Aims: To evaluate variability in cytochrome P450 (CYP) 1A2, CYP2D6, CYP3A, N-acetyltransferase 2 (NAT2), and xanthine oxidase (XO) activity in HIV-infected patients and compare this with data from uninfected, healthy volunteers.
Methods: Ten HIV-infected men and seven women on medication affecting CYP enzyme activity were phenotyped four times over 2 months using caffeine, dextromethorphan, and midazolam. Urinary caffeine and dextromethorphan metabolite ratios were used to phenotype CYP1A2, NAT2, XO, and CYP2D6 activity and midazolam plasma clearance was used to phenotype CYP3A activity. Plasma and urine samples were analyzed by validated LC/UV or LC/MS methods for midazolam, caffeine, and dextromethorphan. Noncompartmental pharmacokinetics and nonparametric statistical analyses were performed, and the data compared with those of healthy volunteer historic controls.

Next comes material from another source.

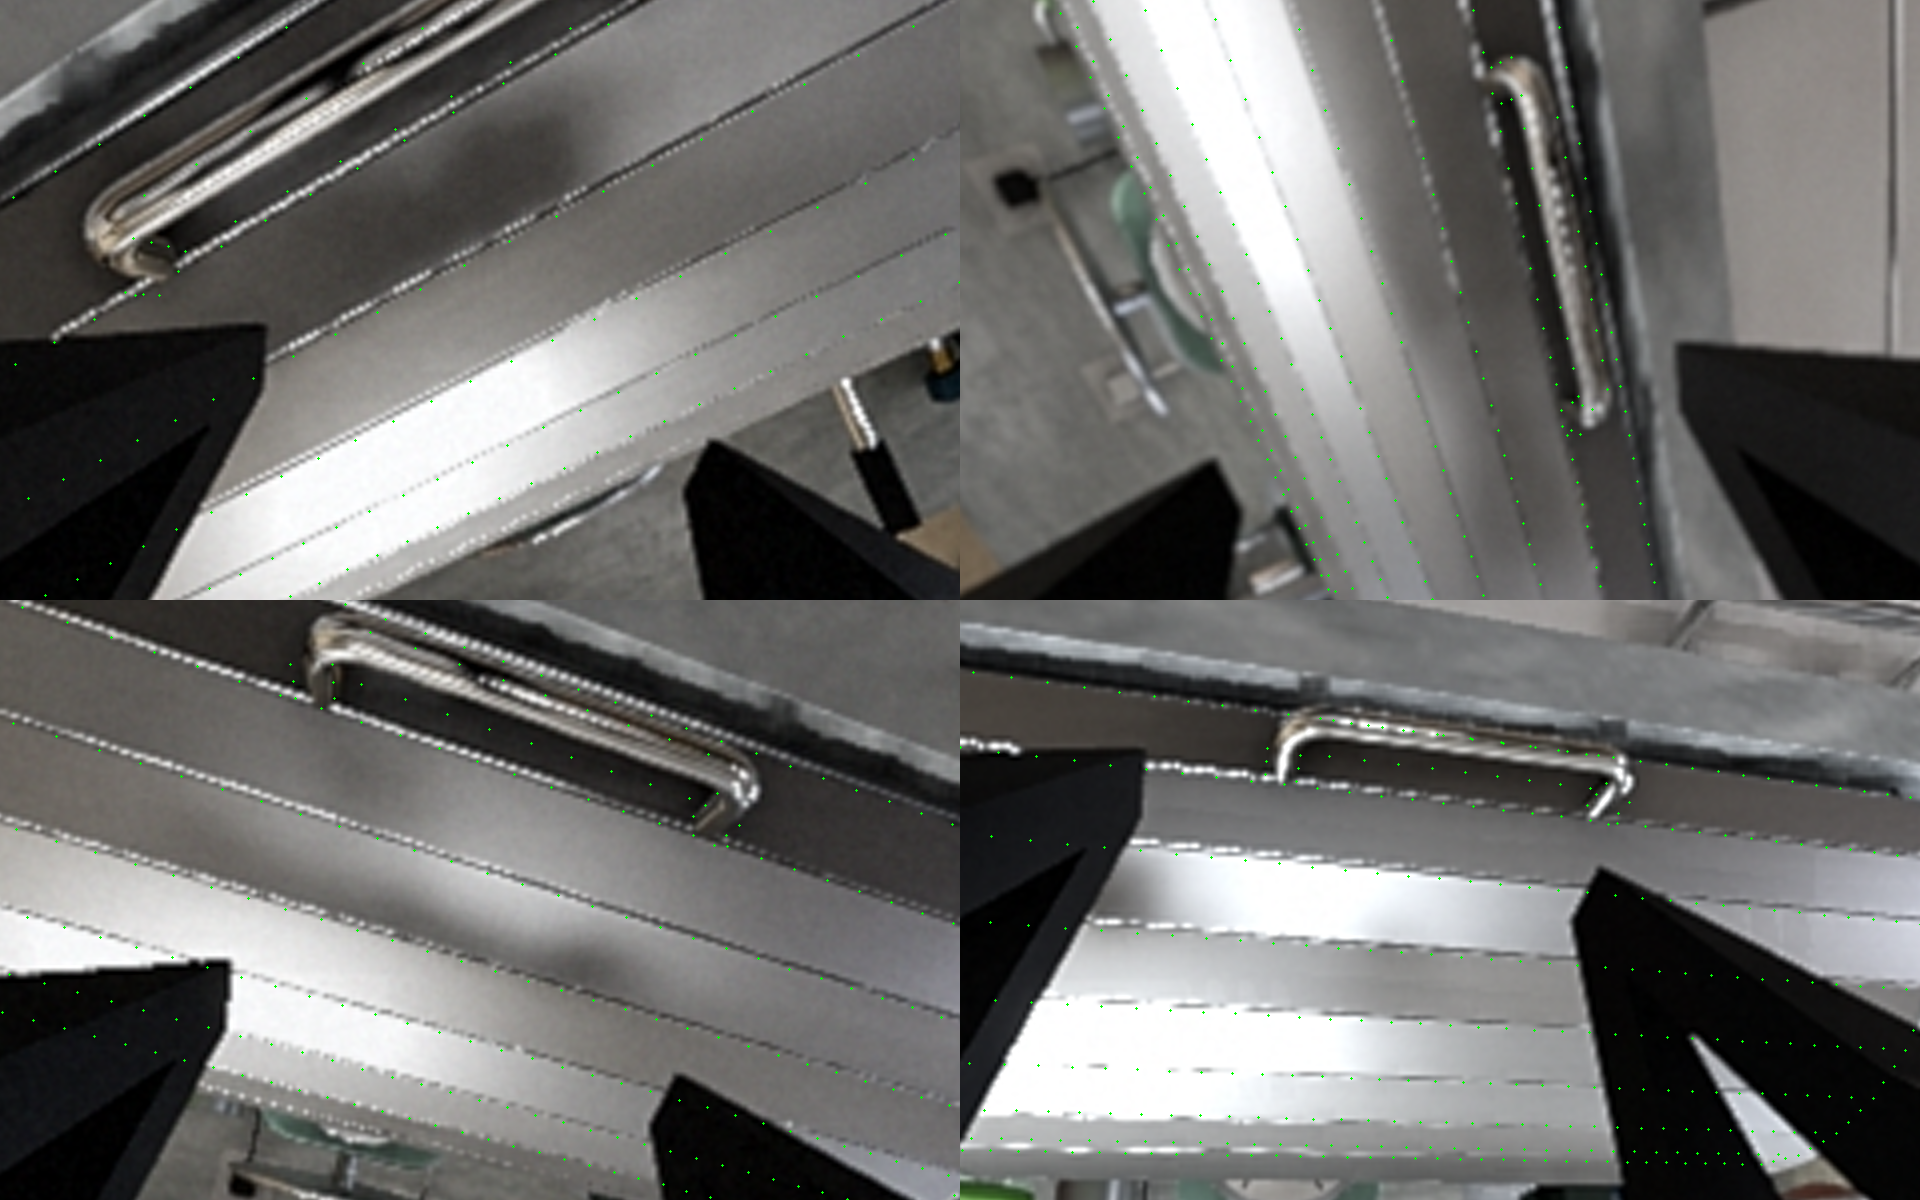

Results: Compared with age and sex-matched healthy volunteers, HIV-infected subjects had 18% lower hepatic CYP3A4 activity, 90% lower CYP2D6 activity, 53% lower NAT2 activity, and 22% higher XO activity. No significant difference was found in CYP1A2 activity. Additionally, 25% genotype-phenotype discordance in CYP2D6 activity was noted in HIV-infected subjects. Intraindividual variability in enzyme activity increased by 42-62% in HIV-infected patients for CYP1A2, NAT2, and XO, and decreased by 33% for CYP2D6. Interindividual variability in enzyme activity increased by 27-63% in HIV-infected subjects for CYP2D6, CYP1A2, and XO, and decreased by 38% for NAT2. Higher plasma TNFalpha concentrations correlated with lower CYP2D6 and CYP3A4 activity.
Conclusions: Infection with HIV or stage of HIV infection may alter Phase I and II drug metabolizing enzyme activity. HIV infection was related to an increase in variability of these drug-metabolizing enzymes. Altered metabolism may be a consequence of immune activation and cytokine exposure.